NEROX/Custom QUBO
Problem Type

Custom QUBO

Submit any binary optimization problem as a raw Q matrix. Full access to the solver stack without domain-specific wrappers.

When to use raw QUBO submission

Use the QUBO endpoint when your problem doesn't map to one of the named problem types (TSP, VRP, portfolio, etc.), or when you need fine-grained control over the penalty weights and matrix structure.

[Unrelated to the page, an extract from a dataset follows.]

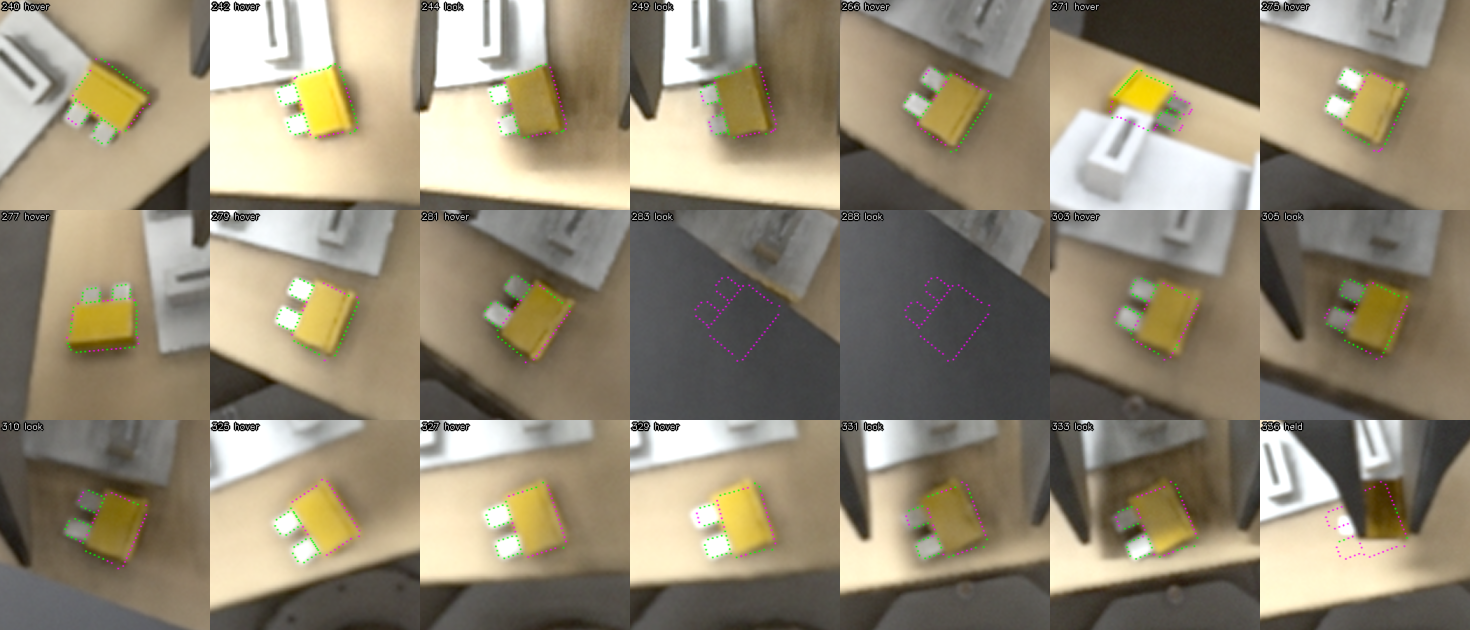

Researchers, quantum computing practitioners, and optimization engineers typically work directly with QUBO matrices.

Submit a custom QUBO

python
import nerox
import numpy as np

client = nerox.Client()

# Build any QUBO matrix: minimize x^T Q x over x ∈ {0,1}^n
# Example: 3-variable problem
Q = np.array([
    [ 1, -2,  0],
    [-2,  3, -1],
    [ 0, -1,  2],
], dtype=float)
Q = (Q + Q.T) / 2   # always symmetrize

job = client.optimize.qubo(
    Q=Q,
    solver="gpu",         # gpu | tabu | qaoa | hybrid
    n_runs=1024,
)

result = job.wait()
print(f"Solution:  {result.solution}")    # [0, 1, 1] etc.
print(f"Objective: {result.objective}")

Benchmark across all solvers

python
solvers = ["gpu", "tabu", "qaoa"]
results = {}

for solver in solvers:
    job = client.optimize.qubo(Q=Q, solver=solver)
    r = job.wait(timeout=120)
    results[solver] = {"obj": r.objective, "time": r.runtime_s}
    print(f"{solver:8s}: obj={r.objective:.4f}  t={r.runtime_s:.2f}s")

best_solver = min(results, key=lambda s: results[s]["obj"])
print(f"Best solver: {best_solver}")

Sparse QUBO submission

For large sparse problems (most real-world instances), supply the matrix in COO (coordinate) format instead of dense numpy arrays. NEROX automatically uses sparse GPU kernels for problems with sparsity above 80%.

python
import scipy.sparse as sp

# Sparse Q matrix in COO format
rows = [0, 1, 1, 2]
cols = [1, 0, 2, 1]
data = [-2.0, -2.0, -1.0, -1.0]
n = 100

Q_sparse = sp.coo_matrix((data, (rows, cols)), shape=(n, n))

job = client.optimize.qubo(Q=Q_sparse, solver="gpu", n_runs=512)
result = job.wait()

Reading the QUBO Formulation guide

If you need to convert a constrained optimization problem into a QUBO matrix, see the QUBO Formulation Guide which covers penalty methods, constraint encoding, integer variable expansion, and coefficient scaling.